The Pause in Capital Spending

The Bureau of Economic Analysis will report its initial estimate of first quarter growth on April 29. There’s always a lot of uncertainty in the advance estimate, but that’s especially true for 1Q15. Of the key components of GDP, consumer spending is expected to have slowed to a more moderate pace – nothing terrible. However, business fixed investment should be soft. For business investment, as with manufacturing activity in general, it’s often difficult to distinguish a short-term slowdown from the beginning of a more significant downturn.

Orders for core capital goods (nondefense and excluding aircraft) have fallen for seven months in a row. This decline could be a “correction” from unusual strength in 2Q14 and 3Q14. More likely, it’s a reflection of the stronger dollar. The dollar has had a negative impact on corporate profits, which are a key driver of capital investment. The dollar has stabilized in recent weeks. If that continues, the currency impact on earnings should fade over time. There’s nothing to suggest a sharp decline in business investment similar to recent recessions.

There’s a reason that it’s called “the business cycle.” Business fixed investment accounts for about 13% of GDP, but it swings sharply in recessions and recoveries. Business fixed investment includes structures, equipment, and (since 2013) intellectual property products. Structures and equipment are the more cyclical components. In recent quarters, energy exploration and extraction accounted for about 6.8% of business fixed investment (some equipment, but mostly structures) or about 0.9% of Gross Domestic Product.

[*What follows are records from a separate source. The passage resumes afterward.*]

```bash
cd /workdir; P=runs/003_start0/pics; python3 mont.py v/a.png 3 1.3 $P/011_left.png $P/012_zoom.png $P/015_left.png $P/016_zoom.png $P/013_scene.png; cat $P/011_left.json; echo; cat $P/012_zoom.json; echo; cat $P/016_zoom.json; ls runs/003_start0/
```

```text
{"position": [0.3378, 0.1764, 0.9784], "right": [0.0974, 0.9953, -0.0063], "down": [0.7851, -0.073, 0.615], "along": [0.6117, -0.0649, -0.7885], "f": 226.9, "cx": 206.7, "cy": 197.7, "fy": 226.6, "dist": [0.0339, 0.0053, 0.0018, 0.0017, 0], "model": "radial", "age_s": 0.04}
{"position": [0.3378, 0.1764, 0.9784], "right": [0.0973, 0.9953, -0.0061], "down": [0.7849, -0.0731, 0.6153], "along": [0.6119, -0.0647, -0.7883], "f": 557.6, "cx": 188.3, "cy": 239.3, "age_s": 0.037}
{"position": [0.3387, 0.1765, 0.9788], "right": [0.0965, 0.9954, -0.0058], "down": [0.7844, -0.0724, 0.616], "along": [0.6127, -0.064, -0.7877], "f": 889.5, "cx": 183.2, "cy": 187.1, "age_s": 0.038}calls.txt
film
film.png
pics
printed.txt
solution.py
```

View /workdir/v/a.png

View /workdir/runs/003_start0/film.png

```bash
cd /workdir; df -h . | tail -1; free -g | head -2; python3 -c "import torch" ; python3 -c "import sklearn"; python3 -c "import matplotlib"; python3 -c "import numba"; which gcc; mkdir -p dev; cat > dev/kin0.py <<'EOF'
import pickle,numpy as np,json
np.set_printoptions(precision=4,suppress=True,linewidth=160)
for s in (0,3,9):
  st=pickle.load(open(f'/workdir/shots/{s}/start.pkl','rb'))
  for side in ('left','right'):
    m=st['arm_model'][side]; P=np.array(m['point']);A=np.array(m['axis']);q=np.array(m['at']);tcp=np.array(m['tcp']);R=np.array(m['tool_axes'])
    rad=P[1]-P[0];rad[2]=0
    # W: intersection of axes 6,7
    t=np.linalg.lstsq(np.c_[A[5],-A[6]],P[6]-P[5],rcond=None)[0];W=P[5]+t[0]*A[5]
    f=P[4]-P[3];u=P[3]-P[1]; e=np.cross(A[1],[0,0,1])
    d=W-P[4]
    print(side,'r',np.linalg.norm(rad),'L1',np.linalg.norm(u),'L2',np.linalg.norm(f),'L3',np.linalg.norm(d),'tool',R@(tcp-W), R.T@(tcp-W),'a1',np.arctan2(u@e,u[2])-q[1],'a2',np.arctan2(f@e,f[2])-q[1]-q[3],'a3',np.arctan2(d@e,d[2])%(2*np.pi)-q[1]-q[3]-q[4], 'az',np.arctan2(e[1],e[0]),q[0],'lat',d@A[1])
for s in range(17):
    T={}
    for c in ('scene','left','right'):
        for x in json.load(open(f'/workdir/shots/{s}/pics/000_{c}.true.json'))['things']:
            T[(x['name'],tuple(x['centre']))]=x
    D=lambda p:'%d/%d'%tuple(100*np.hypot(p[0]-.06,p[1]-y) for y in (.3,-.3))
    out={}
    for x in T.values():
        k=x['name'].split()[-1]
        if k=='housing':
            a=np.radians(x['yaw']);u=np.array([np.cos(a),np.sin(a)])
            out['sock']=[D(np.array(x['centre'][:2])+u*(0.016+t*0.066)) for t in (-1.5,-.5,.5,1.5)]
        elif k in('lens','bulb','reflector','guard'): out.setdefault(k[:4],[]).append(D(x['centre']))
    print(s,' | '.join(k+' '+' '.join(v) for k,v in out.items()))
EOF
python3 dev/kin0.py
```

Durable goods orders and shipments provide some insights into the manufacturing sector, but some gauges will tend to lead (although not always). Unfilled orders, a favorite of former Fed Chair Alan Greenspan, are an early indicator of trouble when falling. The inventory-to-shipments ratio can be used to gauge imbalances. However, the increased use of computers and scanners in inventory management and the off-shoring of inventories make the U.S. economy less susceptible to inventory cycles (compared to a few decades ago). These gauges are not yet at “danger” levels, but they bear watching.